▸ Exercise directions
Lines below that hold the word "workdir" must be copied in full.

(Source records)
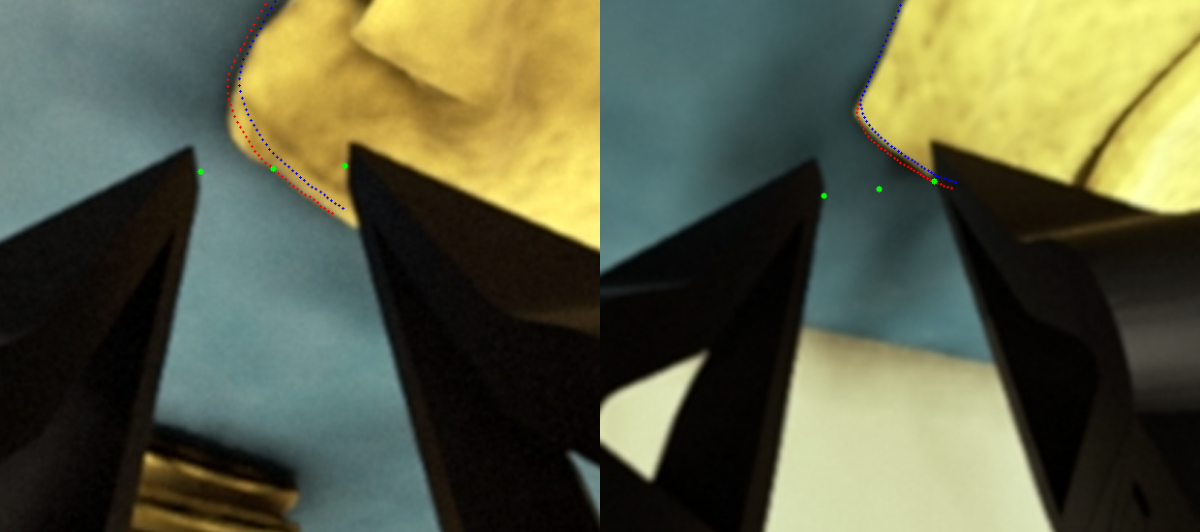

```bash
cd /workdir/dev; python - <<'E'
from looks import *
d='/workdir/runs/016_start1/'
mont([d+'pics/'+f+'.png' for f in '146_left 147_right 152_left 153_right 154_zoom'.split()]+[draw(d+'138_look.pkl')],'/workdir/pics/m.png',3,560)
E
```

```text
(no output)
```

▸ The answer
cd /workdir/dev; python - <<'E'
d='/workdir/runs/016_start1/'
mont([d+'pics/'+f+'.png' for f in '146_left 147_right 152_left 153_right 154_zoom'.split()]+[draw(d+'138_look.pkl')],'/workdir/pics/m.png',3,560)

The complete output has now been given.